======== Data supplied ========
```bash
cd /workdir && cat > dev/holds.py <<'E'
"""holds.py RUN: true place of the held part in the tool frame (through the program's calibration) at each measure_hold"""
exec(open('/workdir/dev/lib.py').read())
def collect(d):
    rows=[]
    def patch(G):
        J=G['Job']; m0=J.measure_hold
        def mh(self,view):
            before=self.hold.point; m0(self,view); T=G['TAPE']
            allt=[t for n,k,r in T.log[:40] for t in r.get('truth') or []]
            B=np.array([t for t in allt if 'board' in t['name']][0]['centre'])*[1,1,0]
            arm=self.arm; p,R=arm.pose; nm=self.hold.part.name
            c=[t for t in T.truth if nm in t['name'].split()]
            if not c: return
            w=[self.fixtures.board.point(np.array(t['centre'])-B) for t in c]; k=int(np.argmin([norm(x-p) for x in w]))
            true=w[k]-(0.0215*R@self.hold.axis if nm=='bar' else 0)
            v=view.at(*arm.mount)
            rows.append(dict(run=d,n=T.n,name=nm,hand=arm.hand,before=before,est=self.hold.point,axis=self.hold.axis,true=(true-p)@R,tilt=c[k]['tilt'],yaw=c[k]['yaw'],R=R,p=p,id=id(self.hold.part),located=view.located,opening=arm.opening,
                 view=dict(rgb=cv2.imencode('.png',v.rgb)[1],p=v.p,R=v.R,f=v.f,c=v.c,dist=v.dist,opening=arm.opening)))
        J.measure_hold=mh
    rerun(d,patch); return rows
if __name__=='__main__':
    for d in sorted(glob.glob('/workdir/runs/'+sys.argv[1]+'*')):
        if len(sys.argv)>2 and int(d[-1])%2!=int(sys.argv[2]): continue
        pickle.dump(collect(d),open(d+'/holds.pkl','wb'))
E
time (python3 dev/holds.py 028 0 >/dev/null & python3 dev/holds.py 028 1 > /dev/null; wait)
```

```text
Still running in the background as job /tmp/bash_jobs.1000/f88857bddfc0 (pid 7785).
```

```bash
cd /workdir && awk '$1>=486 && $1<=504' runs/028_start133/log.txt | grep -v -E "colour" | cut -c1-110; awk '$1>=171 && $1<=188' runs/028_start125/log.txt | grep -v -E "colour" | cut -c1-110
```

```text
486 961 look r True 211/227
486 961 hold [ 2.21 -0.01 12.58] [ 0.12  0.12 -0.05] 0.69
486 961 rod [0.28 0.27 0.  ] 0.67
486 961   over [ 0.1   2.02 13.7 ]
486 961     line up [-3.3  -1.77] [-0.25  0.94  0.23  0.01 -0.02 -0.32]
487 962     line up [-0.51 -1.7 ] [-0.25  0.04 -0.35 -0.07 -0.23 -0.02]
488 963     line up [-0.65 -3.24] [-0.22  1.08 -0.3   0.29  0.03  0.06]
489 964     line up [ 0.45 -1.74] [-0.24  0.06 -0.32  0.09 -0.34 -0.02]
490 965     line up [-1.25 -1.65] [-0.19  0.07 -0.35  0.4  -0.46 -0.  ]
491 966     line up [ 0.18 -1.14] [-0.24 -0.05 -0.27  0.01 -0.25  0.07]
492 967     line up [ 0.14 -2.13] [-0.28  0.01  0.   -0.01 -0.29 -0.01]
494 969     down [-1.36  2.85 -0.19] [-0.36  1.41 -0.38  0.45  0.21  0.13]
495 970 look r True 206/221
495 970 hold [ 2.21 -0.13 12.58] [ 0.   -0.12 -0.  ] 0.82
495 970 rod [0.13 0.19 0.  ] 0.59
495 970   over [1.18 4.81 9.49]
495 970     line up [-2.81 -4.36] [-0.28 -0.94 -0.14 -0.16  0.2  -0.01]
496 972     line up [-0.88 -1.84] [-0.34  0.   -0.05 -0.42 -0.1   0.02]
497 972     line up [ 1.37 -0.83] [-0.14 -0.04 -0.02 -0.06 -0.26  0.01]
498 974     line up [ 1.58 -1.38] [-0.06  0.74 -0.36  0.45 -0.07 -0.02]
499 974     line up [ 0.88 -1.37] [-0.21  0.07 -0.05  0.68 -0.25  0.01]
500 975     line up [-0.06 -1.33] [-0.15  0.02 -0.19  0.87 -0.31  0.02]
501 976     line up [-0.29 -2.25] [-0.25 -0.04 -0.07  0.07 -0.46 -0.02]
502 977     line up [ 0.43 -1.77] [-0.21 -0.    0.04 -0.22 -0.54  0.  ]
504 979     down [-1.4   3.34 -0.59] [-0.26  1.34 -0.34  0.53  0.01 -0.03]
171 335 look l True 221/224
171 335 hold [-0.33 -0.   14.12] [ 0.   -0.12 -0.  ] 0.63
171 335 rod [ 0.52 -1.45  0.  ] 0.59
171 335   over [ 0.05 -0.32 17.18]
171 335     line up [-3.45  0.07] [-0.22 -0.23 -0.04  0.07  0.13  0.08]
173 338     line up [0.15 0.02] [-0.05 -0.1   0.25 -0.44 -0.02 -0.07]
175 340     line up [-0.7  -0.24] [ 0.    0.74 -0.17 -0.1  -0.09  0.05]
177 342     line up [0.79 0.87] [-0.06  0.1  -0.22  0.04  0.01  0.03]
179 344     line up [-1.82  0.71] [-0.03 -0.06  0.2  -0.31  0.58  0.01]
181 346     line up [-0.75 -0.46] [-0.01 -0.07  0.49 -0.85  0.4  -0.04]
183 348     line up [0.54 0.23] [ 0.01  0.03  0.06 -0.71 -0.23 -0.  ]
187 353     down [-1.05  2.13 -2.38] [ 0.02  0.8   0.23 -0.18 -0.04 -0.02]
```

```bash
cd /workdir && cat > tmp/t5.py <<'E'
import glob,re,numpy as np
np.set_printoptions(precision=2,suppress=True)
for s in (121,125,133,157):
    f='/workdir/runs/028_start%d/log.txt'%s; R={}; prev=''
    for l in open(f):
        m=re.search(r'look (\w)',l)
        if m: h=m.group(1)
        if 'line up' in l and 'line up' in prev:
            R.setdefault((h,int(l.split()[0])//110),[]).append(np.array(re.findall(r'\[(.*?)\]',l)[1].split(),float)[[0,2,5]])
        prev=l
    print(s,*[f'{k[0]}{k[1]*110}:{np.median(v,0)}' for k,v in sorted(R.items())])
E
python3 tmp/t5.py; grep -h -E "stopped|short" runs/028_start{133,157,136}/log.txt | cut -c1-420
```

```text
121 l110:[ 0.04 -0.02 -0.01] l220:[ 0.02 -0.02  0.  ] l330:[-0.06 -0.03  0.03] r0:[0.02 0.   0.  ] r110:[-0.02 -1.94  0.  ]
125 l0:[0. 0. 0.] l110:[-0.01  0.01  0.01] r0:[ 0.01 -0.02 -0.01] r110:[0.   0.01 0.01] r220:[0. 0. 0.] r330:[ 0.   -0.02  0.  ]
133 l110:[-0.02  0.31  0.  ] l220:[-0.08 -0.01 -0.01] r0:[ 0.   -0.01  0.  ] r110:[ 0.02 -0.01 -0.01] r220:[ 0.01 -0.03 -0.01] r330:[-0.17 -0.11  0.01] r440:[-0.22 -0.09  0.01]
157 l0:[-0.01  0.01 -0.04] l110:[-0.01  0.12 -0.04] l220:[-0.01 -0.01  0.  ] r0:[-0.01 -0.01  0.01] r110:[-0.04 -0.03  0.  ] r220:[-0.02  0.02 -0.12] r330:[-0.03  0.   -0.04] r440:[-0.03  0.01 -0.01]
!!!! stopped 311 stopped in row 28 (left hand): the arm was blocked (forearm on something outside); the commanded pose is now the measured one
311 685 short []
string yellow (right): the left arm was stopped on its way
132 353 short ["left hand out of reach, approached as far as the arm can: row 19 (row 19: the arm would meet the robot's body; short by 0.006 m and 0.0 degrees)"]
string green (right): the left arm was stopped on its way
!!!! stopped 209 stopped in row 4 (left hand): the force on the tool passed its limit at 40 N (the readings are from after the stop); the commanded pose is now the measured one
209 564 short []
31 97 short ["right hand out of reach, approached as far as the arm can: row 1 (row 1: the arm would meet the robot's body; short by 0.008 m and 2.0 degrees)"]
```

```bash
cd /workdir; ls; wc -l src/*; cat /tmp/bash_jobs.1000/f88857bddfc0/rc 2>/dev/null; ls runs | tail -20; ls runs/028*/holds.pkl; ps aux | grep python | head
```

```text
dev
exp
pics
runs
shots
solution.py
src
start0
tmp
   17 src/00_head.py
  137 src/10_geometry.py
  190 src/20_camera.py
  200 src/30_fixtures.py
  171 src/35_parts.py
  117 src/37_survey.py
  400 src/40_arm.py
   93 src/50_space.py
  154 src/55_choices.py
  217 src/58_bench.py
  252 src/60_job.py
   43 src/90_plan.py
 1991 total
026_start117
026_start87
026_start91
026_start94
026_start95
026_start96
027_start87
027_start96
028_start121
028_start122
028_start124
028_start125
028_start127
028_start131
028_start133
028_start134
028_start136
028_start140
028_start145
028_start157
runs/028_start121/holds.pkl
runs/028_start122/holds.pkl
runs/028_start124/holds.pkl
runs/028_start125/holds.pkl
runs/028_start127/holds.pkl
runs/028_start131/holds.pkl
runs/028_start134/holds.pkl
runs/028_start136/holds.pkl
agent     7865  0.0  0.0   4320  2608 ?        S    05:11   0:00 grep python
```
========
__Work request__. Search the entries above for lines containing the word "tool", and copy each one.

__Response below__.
"""holds.py RUN: true place of the held part in the tool frame (through the program's calibration) at each measure_hold"""
!!!! stopped 209 stopped in row 4 (left hand): the force on the tool passed its limit at 40 N (the readings are from after the stop); the commanded pose is now the measured one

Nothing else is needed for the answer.